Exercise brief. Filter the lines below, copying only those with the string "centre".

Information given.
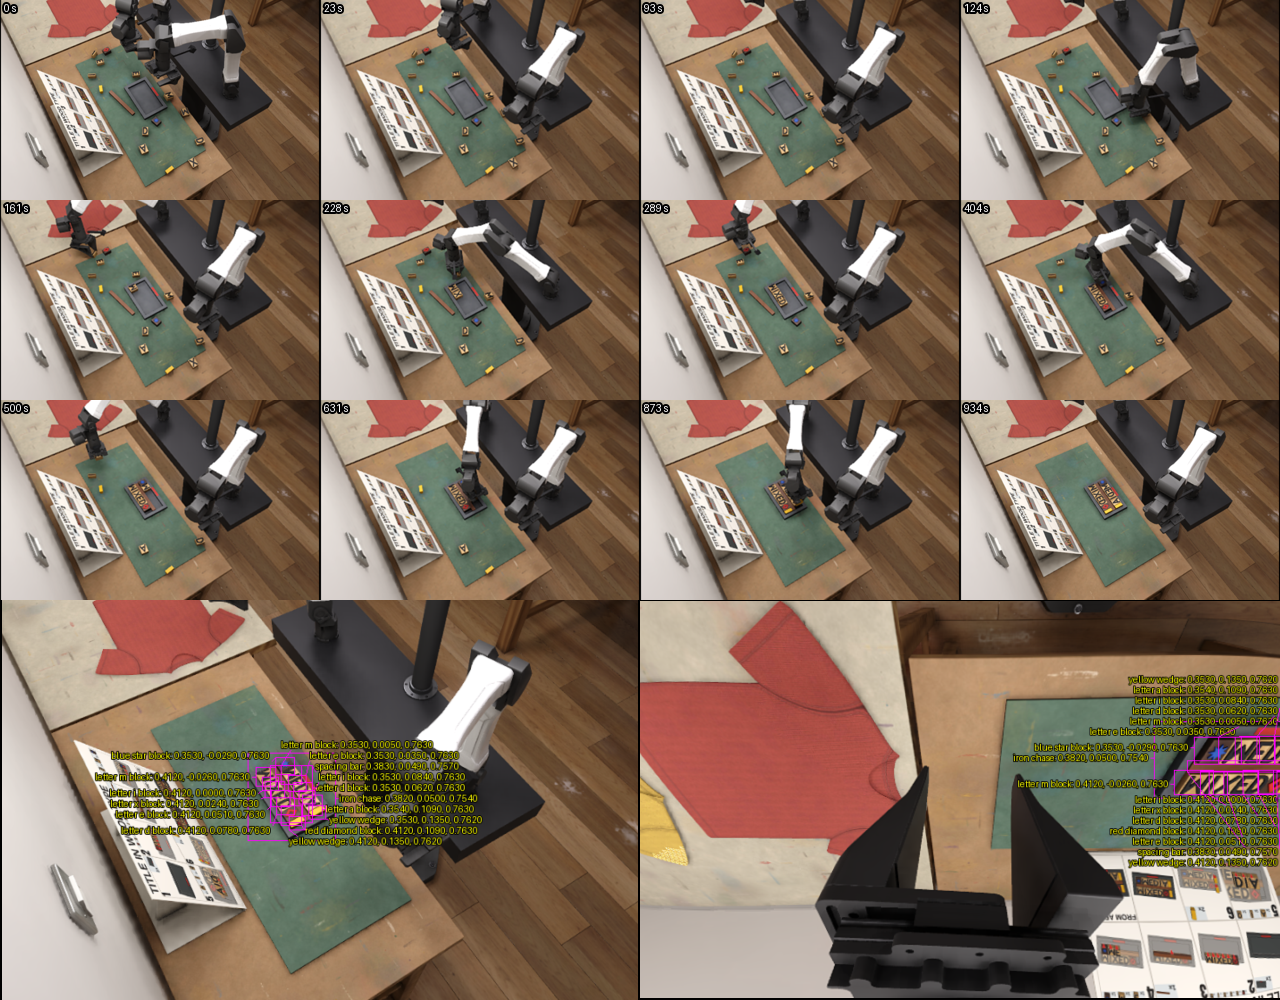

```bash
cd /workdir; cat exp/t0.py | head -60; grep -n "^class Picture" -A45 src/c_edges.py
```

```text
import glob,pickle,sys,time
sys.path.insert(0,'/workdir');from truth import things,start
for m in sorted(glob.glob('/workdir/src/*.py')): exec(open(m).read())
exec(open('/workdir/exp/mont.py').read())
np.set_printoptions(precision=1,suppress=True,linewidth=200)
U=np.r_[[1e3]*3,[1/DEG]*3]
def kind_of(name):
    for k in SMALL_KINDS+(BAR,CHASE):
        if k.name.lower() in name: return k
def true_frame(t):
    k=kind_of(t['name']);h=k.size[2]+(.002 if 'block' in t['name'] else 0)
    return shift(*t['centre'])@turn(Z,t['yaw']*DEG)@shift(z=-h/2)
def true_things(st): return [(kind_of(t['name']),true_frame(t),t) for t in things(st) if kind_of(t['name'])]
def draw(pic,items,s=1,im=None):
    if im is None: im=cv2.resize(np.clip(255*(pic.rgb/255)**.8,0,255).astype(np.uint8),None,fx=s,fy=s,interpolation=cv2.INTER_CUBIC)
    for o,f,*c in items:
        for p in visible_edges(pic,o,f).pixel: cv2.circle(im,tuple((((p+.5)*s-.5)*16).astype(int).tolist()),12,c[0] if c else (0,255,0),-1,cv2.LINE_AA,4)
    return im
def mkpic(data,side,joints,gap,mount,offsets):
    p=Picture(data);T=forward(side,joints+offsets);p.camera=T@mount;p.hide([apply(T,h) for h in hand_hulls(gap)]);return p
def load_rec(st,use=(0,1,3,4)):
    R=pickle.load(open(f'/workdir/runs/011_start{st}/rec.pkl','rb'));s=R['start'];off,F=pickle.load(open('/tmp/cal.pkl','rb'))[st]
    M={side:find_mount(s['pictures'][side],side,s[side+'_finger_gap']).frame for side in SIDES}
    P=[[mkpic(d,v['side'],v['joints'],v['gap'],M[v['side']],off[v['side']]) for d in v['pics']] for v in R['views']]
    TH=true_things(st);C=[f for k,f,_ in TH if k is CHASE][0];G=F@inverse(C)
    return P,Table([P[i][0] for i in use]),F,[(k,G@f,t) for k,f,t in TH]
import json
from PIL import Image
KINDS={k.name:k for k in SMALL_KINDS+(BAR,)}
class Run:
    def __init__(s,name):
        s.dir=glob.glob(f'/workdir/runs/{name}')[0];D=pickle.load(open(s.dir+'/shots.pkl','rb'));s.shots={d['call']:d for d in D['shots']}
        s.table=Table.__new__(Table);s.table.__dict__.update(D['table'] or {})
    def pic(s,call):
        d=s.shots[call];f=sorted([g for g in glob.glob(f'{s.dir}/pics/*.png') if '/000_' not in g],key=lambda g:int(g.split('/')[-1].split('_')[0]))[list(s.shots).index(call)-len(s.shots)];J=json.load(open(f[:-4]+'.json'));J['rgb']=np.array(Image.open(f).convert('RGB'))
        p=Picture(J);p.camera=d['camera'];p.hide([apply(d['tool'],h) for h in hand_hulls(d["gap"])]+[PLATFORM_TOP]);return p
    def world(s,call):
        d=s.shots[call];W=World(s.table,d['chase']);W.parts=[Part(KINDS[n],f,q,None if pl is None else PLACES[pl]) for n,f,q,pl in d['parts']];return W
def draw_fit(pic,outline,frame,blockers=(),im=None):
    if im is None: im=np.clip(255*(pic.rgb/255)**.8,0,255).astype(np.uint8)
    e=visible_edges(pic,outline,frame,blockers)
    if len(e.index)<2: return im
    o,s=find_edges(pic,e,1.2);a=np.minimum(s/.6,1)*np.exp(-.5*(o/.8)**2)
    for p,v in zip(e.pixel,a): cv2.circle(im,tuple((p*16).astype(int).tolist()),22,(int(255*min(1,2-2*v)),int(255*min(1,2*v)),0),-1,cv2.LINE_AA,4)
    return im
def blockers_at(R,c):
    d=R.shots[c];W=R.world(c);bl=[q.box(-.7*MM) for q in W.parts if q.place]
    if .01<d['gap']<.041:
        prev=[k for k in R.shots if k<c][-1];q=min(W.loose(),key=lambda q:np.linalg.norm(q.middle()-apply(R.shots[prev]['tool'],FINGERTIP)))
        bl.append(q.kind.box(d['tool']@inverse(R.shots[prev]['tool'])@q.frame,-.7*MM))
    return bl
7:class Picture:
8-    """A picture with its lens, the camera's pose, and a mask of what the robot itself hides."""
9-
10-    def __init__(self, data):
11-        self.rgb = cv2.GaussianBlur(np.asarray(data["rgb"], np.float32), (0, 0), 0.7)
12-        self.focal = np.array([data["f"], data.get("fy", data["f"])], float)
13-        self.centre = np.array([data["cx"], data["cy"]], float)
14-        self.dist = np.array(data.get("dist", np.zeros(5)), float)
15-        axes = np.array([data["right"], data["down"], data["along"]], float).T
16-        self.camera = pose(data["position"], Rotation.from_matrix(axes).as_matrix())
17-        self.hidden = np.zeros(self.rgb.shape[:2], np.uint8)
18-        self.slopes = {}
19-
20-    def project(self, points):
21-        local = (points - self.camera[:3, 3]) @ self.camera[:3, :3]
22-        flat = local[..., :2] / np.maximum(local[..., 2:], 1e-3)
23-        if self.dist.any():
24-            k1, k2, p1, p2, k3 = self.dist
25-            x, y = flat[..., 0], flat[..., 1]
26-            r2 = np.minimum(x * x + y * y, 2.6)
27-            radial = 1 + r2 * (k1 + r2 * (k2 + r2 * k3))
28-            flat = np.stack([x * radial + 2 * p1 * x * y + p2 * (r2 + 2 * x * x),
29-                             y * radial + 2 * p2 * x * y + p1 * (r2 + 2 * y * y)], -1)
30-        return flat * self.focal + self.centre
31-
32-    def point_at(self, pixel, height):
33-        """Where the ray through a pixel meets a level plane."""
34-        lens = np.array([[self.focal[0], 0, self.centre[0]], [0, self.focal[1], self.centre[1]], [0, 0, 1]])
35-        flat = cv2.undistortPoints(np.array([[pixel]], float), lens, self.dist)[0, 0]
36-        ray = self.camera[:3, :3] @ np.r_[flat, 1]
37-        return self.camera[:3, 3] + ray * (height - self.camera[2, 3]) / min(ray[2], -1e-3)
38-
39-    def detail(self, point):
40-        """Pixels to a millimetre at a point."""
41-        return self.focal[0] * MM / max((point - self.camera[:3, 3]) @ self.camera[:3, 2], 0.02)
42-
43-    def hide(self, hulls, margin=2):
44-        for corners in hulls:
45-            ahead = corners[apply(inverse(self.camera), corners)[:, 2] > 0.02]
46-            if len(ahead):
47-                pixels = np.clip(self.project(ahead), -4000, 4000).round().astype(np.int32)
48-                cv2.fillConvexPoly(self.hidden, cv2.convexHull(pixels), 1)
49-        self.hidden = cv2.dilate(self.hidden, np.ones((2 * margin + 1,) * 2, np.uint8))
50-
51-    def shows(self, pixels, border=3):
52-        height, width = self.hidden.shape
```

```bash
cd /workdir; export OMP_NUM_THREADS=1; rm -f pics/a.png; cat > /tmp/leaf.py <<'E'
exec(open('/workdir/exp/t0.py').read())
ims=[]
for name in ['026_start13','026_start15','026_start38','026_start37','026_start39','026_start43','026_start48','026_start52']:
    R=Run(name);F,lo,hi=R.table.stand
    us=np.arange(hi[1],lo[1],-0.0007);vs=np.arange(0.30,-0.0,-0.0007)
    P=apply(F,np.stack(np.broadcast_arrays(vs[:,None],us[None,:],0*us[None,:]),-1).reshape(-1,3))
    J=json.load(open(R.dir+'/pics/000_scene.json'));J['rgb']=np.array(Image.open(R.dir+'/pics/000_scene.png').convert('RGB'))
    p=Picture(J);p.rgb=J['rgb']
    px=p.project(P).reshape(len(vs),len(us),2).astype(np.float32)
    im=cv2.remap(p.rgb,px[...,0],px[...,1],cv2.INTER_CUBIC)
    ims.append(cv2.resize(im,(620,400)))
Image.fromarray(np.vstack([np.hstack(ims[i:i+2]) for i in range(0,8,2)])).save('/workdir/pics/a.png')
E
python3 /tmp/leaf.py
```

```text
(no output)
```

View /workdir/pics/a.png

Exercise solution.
    return shift(*t['centre'])@turn(Z,t['yaw']*DEG)@shift(z=-h/2)
13-        self.centre = np.array([data["cx"], data["cy"]], float)
30-        return flat * self.focal + self.centre
34-        lens = np.array([[self.focal[0], 0, self.centre[0]], [0, self.focal[1], self.centre[1]], [0, 0, 1]])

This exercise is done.